Good reads from around the Web.

I seem to have spent years arguing – online and off – with men (invariably men) who are 10-30 years older than me – about exactly the wrong problems.

There’s a certain type of clever man who tends to fret about:

  • Peak oil
  • The rise of China, especially in the context of outsourcing
  • The lack of UK manufacturing and engineering
  • The lack of future jobs in the West

Yet not one of these bothers me much at all. (Of course there have and will be switching costs to resolving any issues that do arise).

Peak oil was always a bogus threat, at least in our lifetimes and those of our kids. I didn’t foresee the fracking bonanza that’s handed me a win here quite so quickly, but I knew we’d find plenty more hydrocarbons. The world is still stuffed with them. Our problem is we’re burning them.

Also, alternative energy progresses rapidly. The sort of man I’m thinking of tends to hate alternatives – I think they’re all children of the 1950s at heart, and love to see billowing smokestacks overseen by a man from the Ministry – but they tend to respect mathematics. Eventually alternatives will win on all fronts.

The rise of China may present geopolitical tensions, but like most global trade it’s a big win for us. We get an enormous range of things far made more cheaply than we otherwise would, and we often retain the bulk of the profits generated, too. (See Apple’s margins for more).

UK manufacturing? These laments are a manifestation of the sweatshop fetish of most of the public, but particularly men of a certain age.

Most manufacturing is low-end and makes little money. We’re pretty good at the rest, and we retain a significant manufacturing base, albeit a shrinking one in relative terms because we’re so much better at services.

As for the lack of jobs in the future, that’s just a lack of imagination. Sadly, humanity shows few signs of swapping tat and titillation for more quality time, and I’m sure we’ll find new ways to keep the proles and their bosses busy for decades to come.

Like what? Like 1,000 things I could list and 10,000 we can’t imagine yet.

Just one example – for years I’ve suggested that in the future everyone might want their own custom house, designed and built to their specs by a personal architect, and fitted with bespoke furniture and designs.

That’s a lot of new skilled jobs, compared to fields of Barratt boxes.

Ten-years ago my suggestion was deliberately fanciful, but recent advances in 3D printing have led some to speculate that we might one day build houses an atom layer at a time, from the ground up. (It’s already being pioneered in Amsterdam and elsewhere).

Combine that with the computer-backed architecture that already gives us apparently impossible floating roofs and bending walls, and Acacia Avenue need never be the same again.

What really worries me

I haven’t even mentioned fears of (or relish for?) the end of capitalism and the consequent gold bug mania.

To be honest I suspect this is a temporary concern of people who’ve never read any financial history seeing banks going bust on the news. Capitalism goes through periodic waves of crisis. Always has, always will.

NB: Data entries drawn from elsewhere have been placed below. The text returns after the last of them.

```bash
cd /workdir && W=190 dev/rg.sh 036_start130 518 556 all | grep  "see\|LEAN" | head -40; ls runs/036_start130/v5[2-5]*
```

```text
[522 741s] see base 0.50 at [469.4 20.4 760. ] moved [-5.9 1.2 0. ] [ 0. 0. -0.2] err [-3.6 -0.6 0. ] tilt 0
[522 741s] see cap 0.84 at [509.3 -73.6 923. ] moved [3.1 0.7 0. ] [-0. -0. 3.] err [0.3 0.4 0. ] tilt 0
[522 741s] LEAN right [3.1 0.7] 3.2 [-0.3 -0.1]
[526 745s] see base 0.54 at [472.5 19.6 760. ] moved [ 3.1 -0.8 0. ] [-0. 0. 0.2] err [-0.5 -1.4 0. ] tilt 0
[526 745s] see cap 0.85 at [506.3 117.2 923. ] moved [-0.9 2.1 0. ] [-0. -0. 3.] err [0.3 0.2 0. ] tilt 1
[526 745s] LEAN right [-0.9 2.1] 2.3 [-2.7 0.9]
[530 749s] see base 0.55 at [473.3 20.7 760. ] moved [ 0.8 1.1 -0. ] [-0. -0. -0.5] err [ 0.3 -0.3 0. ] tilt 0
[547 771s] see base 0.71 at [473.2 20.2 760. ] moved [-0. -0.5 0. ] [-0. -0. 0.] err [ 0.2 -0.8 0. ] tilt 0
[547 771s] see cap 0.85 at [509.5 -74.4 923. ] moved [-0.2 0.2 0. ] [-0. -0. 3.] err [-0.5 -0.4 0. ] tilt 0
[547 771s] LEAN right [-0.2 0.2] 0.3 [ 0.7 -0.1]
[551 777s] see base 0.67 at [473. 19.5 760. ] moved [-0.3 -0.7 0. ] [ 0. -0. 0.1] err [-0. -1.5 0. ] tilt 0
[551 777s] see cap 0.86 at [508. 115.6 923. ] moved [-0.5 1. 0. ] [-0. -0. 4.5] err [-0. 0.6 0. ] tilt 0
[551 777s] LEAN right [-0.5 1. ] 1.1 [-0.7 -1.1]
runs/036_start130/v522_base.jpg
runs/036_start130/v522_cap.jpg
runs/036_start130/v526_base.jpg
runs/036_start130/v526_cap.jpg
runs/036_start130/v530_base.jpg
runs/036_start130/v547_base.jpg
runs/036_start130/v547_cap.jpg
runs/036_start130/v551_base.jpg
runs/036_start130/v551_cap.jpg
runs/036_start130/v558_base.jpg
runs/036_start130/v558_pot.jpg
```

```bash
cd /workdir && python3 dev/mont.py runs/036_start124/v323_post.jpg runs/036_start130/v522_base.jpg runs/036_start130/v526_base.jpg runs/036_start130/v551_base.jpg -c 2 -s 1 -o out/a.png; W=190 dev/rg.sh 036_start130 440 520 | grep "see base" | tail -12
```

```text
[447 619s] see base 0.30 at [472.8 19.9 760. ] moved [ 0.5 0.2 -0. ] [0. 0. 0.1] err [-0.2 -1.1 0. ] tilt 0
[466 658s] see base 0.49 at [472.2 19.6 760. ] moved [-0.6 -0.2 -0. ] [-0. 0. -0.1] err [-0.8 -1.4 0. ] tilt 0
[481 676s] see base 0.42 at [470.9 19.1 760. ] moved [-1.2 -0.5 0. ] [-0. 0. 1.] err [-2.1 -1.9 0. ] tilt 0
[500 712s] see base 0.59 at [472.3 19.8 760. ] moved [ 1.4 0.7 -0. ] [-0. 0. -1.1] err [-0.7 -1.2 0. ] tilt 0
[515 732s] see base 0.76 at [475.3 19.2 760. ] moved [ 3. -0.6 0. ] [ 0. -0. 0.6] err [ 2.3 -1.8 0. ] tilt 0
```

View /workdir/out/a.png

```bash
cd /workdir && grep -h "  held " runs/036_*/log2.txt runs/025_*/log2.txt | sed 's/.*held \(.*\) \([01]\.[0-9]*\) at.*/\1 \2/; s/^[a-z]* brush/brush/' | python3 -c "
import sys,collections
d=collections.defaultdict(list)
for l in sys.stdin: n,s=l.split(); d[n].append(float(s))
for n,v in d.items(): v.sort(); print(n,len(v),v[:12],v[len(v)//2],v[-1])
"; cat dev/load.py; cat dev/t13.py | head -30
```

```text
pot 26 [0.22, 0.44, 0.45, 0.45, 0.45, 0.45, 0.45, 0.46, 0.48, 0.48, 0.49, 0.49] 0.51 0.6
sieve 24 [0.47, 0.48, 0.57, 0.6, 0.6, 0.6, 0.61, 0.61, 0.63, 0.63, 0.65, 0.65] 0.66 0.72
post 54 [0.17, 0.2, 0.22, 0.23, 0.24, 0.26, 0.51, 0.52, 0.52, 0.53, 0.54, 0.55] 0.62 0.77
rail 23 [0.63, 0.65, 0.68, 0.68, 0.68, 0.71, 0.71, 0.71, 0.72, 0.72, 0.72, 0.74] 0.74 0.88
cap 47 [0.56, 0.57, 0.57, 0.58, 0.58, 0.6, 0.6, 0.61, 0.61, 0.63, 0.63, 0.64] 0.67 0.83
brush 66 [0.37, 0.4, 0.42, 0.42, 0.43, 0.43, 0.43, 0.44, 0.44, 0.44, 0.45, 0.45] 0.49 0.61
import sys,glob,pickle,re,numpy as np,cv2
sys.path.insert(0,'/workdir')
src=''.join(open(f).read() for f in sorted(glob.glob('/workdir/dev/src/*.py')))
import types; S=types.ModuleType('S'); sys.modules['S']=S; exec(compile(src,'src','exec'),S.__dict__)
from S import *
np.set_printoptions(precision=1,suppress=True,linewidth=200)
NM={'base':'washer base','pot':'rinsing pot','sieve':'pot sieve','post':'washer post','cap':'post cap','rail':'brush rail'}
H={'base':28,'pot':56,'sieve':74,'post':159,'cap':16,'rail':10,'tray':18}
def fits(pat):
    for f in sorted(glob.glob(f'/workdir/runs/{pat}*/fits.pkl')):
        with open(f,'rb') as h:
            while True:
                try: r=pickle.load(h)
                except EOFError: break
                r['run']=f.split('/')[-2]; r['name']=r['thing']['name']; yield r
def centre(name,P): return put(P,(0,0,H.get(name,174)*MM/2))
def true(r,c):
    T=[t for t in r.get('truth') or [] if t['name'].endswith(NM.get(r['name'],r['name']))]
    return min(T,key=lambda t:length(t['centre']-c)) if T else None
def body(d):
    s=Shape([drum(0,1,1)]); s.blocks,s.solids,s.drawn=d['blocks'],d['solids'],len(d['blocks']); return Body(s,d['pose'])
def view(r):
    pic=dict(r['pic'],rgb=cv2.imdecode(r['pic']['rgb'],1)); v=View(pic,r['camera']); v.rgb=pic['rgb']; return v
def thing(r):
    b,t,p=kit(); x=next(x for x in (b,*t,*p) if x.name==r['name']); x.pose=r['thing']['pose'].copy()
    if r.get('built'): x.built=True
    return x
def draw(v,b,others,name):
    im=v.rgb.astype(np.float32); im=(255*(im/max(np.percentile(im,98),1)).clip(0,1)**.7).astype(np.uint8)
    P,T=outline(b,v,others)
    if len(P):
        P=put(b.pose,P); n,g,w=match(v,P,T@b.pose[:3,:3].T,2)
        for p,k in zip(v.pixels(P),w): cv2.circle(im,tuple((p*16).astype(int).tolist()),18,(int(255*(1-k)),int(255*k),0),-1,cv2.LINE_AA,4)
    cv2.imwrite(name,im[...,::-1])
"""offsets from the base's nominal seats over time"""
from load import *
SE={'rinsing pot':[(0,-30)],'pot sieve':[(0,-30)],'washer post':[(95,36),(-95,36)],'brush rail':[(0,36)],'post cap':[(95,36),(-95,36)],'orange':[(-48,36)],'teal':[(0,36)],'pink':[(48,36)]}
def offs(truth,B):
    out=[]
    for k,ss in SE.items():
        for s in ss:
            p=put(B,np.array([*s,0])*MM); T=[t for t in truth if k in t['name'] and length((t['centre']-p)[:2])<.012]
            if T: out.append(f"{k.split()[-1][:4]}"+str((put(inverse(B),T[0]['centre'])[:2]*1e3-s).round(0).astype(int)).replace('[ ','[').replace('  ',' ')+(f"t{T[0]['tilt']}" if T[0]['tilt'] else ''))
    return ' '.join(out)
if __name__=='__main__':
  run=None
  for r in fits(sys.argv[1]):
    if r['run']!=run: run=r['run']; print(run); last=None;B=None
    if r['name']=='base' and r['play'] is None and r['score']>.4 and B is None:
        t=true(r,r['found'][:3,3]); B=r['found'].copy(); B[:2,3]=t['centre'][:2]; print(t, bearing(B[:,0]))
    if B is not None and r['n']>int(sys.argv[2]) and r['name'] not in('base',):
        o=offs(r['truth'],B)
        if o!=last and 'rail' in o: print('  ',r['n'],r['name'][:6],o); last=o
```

So am I a deranged optimist? Do I have any worries?

Absolutely I do – plenty.

Here are just a few of the things I think are really worth fretting about:

  • Environmental collapse and climate change
  • The coming uselessness of antibiotics
  • The end of all privacy and absolute (if consensual) State control
  • Biologically engineered terrorism

On the first of these, I’m indebted to reader Andrew who reminded me that Jeremy Grantham’s latest quarterly letter [PDF] was out. I usually agree with most of what Grantham writes, and this time he tackles ecological collapse and the increasing viability of alternative energy in one coherent message.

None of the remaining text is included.